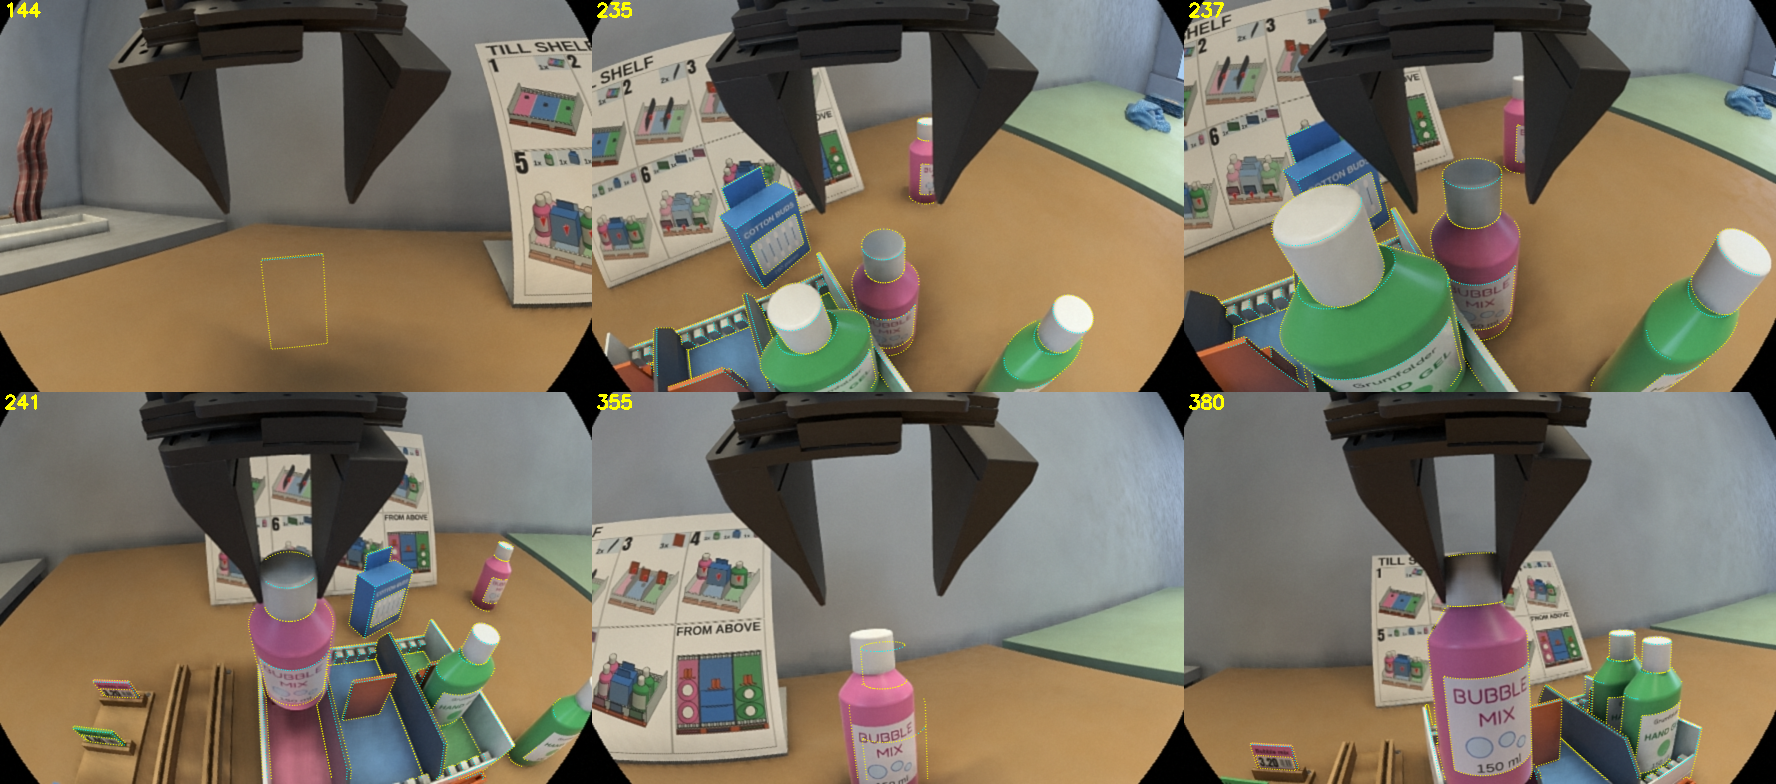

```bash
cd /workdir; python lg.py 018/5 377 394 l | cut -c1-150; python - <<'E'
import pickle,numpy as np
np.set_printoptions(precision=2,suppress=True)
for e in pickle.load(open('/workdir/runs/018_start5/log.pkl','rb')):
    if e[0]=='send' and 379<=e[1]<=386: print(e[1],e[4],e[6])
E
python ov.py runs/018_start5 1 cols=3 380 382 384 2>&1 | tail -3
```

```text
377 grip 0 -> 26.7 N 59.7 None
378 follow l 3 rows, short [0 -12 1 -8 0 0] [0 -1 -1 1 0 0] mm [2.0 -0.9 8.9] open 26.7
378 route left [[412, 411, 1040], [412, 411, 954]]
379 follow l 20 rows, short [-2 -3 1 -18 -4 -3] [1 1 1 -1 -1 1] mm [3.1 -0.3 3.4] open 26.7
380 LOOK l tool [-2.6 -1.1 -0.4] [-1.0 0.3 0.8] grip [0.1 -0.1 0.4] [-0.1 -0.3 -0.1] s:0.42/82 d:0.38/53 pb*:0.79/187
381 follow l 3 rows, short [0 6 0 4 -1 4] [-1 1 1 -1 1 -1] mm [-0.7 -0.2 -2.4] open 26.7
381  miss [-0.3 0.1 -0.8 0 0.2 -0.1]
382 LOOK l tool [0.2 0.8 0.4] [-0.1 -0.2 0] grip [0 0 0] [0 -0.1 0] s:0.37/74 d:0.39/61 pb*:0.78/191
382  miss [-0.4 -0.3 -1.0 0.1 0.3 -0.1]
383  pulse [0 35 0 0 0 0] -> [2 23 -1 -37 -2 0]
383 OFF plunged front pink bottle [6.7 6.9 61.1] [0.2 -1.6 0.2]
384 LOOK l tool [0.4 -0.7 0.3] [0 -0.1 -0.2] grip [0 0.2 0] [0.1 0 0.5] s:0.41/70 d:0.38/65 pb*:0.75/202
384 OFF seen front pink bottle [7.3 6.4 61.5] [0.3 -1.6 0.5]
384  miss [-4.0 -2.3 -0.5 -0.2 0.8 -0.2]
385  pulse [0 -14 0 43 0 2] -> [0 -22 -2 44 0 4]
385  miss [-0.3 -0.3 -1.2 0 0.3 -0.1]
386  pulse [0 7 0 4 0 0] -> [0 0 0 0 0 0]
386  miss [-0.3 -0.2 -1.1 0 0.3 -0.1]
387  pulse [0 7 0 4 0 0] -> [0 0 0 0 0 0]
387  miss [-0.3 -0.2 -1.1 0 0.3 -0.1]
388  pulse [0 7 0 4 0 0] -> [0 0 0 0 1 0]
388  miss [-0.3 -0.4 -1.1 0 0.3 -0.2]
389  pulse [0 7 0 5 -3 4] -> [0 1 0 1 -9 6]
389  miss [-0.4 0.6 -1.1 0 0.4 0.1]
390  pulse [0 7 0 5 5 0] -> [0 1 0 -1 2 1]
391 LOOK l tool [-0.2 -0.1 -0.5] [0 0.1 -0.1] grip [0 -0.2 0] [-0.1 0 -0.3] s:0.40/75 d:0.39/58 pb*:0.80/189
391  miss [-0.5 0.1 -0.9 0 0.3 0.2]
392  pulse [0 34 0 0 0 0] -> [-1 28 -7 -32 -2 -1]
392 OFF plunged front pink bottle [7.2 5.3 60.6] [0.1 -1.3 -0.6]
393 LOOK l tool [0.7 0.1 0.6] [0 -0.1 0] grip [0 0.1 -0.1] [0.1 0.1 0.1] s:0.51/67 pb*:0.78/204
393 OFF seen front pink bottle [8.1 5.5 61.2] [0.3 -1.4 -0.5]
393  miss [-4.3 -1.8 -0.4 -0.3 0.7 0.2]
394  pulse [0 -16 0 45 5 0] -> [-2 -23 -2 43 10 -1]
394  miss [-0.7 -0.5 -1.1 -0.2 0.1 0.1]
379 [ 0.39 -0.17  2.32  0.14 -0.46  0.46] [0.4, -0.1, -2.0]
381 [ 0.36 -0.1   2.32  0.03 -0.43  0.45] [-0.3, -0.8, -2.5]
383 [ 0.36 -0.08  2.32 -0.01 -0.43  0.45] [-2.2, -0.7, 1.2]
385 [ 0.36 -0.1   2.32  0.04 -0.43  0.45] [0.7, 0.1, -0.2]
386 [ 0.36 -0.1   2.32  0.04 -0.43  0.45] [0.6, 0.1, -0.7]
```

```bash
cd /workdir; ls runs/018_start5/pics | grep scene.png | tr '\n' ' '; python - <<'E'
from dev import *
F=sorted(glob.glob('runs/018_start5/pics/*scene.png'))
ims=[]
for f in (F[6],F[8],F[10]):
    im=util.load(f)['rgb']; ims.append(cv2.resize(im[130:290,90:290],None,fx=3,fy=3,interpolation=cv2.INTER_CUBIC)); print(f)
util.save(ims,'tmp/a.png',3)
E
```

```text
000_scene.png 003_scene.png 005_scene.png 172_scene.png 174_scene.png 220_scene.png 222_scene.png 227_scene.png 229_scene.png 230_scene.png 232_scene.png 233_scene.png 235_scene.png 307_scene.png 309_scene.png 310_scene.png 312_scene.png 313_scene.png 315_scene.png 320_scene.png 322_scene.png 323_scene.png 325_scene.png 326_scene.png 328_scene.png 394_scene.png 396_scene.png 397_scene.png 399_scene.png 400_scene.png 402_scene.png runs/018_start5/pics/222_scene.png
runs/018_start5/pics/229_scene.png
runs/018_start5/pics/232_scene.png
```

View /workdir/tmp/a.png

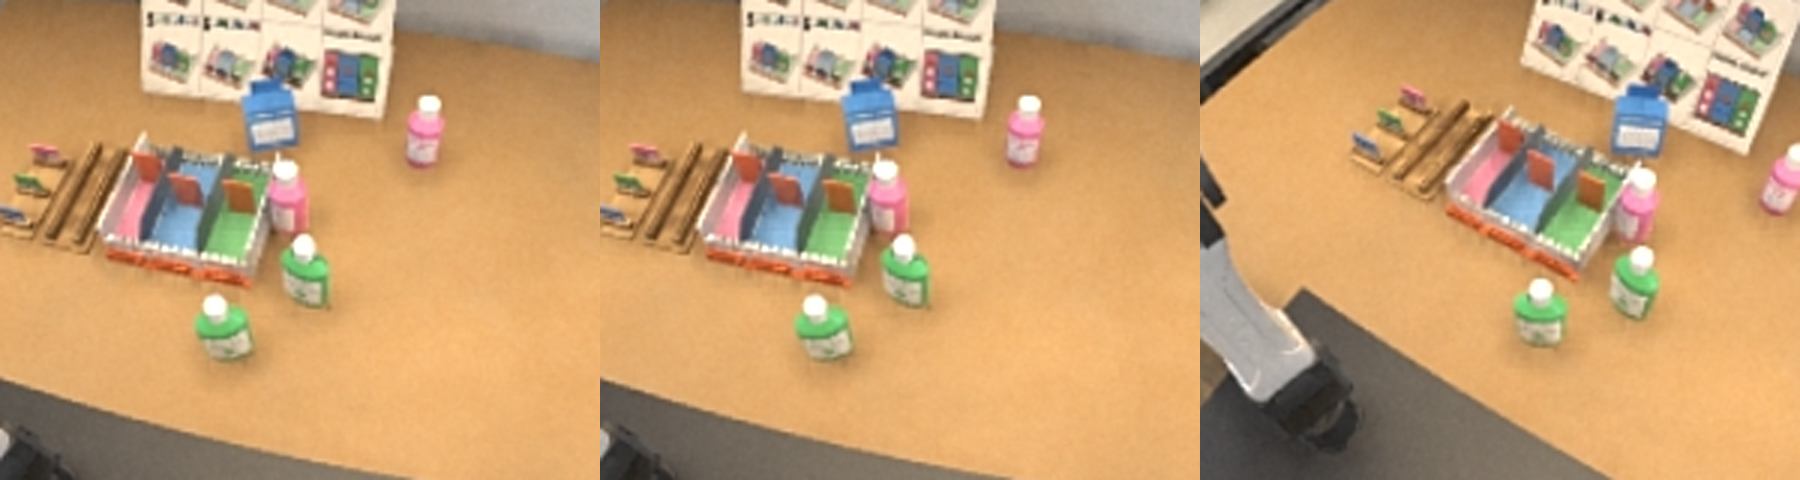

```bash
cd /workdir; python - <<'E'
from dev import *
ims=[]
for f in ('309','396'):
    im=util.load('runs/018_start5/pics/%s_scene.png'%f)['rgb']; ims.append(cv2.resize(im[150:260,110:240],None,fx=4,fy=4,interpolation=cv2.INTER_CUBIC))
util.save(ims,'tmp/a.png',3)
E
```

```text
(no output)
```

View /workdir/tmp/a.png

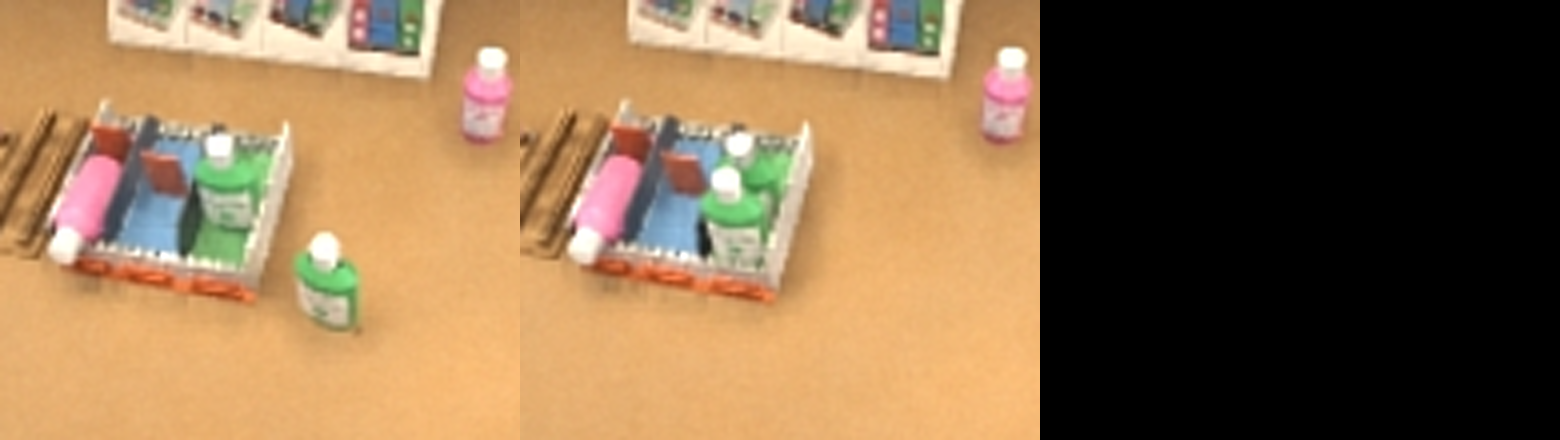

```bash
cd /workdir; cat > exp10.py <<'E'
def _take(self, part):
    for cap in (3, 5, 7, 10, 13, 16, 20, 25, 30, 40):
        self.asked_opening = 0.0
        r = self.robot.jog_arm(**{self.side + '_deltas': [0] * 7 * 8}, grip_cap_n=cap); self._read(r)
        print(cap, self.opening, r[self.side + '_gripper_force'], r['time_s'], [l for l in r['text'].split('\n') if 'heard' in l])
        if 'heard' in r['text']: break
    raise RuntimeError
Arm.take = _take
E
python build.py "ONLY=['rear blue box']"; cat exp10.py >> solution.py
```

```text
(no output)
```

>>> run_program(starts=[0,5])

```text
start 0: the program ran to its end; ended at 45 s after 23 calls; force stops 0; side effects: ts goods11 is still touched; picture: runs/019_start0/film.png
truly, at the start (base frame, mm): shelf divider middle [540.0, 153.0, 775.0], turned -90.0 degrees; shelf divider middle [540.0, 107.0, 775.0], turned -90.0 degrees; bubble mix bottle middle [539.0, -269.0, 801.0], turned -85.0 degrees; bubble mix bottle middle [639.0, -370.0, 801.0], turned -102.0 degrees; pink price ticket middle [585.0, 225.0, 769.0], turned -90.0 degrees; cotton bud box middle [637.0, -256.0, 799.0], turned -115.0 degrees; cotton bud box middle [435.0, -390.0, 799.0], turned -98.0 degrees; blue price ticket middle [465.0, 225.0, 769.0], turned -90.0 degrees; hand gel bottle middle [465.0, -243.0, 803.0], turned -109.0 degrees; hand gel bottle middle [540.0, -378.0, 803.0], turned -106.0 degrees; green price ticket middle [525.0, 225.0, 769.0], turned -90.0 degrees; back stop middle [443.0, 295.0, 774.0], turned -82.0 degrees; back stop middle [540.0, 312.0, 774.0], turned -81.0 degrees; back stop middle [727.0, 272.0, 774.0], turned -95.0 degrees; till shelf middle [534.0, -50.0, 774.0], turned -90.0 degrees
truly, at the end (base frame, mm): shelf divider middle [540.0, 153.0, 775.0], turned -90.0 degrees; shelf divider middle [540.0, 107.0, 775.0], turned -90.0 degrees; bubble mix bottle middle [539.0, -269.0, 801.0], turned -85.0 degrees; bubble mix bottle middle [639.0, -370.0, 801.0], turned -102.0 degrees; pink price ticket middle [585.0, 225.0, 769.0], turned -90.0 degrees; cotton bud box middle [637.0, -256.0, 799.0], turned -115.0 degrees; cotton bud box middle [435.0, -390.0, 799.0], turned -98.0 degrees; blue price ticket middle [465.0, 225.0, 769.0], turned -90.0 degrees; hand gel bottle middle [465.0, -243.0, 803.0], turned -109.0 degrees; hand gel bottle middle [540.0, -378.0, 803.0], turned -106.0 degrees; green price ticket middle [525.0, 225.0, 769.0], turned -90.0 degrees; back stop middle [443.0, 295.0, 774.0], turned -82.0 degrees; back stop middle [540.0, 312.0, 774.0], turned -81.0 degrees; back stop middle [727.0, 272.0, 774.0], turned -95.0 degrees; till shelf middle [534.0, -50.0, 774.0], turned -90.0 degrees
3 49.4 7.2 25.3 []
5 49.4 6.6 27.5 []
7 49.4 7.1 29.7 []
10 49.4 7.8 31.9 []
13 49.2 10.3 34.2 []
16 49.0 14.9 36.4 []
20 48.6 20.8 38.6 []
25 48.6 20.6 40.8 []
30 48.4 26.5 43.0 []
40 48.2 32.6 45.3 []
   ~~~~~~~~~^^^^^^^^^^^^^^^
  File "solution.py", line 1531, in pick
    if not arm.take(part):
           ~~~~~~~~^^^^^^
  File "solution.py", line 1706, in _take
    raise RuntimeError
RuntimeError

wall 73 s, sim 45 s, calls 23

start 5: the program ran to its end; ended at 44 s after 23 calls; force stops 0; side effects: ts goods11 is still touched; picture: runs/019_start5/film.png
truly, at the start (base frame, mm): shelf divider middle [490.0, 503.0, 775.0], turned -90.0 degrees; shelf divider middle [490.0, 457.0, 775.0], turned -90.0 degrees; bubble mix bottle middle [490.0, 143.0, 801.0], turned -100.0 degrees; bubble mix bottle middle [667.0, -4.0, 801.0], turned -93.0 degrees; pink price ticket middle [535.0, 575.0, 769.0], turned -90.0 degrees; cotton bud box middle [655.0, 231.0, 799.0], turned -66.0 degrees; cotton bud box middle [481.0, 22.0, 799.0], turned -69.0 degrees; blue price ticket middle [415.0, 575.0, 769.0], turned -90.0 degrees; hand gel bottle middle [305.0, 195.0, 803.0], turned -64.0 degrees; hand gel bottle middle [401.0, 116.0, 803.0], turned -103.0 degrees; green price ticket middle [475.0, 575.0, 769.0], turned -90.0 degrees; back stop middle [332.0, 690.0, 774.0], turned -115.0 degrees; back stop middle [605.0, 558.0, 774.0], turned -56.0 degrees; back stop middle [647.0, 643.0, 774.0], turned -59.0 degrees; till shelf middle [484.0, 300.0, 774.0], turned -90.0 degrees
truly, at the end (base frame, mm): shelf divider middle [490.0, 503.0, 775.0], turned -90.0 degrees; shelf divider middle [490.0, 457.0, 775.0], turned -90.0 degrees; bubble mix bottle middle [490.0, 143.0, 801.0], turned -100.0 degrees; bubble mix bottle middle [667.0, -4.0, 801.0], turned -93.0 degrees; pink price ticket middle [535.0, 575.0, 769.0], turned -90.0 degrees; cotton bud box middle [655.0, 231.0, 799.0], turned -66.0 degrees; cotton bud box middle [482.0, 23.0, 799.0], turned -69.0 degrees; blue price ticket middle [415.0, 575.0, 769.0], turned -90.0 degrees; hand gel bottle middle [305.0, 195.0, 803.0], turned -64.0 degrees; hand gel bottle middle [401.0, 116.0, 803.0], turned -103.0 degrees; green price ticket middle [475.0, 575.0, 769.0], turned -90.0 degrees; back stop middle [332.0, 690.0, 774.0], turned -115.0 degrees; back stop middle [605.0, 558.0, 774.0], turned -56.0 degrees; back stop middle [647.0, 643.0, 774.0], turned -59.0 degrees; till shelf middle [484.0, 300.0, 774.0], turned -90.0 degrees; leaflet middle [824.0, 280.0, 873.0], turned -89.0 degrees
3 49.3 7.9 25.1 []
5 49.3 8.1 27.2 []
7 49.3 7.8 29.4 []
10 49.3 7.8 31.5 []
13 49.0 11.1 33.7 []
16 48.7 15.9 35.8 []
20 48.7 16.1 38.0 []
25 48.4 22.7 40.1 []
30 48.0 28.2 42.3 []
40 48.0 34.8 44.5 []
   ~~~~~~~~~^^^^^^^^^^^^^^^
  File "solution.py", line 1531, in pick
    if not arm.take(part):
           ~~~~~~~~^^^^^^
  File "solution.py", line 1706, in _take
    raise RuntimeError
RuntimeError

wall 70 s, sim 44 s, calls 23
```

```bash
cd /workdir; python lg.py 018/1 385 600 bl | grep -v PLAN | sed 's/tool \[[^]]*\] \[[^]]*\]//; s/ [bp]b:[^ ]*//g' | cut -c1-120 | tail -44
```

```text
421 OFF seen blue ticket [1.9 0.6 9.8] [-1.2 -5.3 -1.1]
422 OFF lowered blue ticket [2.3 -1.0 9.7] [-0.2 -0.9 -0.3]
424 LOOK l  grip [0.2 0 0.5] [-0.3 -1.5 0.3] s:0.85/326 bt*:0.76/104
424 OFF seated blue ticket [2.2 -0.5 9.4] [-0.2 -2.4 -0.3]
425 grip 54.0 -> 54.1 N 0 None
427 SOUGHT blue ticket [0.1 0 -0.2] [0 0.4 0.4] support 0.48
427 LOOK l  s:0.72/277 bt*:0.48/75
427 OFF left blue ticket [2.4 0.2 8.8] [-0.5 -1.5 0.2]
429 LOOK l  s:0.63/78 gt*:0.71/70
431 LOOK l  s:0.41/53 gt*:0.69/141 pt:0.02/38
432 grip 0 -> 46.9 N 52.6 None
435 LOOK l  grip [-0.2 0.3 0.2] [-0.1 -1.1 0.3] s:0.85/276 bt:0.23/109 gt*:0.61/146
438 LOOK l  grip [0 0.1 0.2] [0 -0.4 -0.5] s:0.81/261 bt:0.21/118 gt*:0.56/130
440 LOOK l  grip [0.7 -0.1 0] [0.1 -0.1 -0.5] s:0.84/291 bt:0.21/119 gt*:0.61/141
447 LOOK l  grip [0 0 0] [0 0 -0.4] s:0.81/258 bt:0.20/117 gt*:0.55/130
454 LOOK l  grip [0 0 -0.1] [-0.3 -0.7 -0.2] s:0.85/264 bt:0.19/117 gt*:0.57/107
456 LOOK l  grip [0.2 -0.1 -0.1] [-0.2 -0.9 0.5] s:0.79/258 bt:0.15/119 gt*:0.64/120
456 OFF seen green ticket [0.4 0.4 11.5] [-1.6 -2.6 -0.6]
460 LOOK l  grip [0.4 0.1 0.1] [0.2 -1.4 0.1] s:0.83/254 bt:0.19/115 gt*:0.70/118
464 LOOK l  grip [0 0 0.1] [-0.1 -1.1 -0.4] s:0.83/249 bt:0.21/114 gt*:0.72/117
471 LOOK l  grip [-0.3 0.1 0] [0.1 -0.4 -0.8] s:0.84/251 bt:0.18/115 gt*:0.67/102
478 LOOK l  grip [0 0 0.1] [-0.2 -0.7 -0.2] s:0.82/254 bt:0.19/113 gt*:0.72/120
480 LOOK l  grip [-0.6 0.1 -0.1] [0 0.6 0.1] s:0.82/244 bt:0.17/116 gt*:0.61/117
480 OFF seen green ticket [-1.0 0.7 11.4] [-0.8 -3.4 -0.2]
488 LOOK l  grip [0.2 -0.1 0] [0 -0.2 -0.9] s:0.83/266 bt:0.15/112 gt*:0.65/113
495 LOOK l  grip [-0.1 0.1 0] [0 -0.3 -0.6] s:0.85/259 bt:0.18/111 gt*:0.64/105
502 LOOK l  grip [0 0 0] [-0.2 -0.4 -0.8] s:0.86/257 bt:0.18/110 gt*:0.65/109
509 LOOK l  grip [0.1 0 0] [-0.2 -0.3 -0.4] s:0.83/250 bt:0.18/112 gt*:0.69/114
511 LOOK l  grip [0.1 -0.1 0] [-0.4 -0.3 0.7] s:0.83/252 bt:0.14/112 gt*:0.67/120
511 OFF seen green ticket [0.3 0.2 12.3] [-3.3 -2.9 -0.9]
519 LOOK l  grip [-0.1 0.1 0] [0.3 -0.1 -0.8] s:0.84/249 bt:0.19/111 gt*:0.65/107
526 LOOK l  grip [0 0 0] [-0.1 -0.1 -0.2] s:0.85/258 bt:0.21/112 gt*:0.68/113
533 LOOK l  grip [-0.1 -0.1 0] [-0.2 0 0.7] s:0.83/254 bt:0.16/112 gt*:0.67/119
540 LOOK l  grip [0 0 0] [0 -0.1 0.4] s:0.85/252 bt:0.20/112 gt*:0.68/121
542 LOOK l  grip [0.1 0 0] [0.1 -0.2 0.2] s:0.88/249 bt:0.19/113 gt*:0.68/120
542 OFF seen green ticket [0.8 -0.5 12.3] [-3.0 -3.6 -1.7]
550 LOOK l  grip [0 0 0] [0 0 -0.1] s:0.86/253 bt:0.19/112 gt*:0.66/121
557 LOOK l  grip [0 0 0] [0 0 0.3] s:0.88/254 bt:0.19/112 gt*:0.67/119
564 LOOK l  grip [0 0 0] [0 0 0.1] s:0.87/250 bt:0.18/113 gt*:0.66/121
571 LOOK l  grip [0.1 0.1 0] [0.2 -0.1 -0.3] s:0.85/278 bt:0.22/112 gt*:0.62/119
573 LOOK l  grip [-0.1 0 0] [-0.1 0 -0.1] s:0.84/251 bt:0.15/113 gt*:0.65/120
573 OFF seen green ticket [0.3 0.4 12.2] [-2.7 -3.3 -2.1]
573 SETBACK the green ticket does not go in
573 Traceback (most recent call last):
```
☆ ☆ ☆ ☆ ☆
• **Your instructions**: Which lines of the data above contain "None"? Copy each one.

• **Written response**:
377 grip 0 -> 26.7 N 59.7 None
    im=util.load(f)['rgb']; ims.append(cv2.resize(im[130:290,90:290],None,fx=3,fy=3,interpolation=cv2.INTER_CUBIC)); print(f)
    im=util.load('runs/018_start5/pics/%s_scene.png'%f)['rgb']; ims.append(cv2.resize(im[150:260,110:240],None,fx=4,fy=4,interpolation=cv2.INTER_CUBIC))
425 grip 54.0 -> 54.1 N 0 None
432 grip 0 -> 46.9 N 52.6 None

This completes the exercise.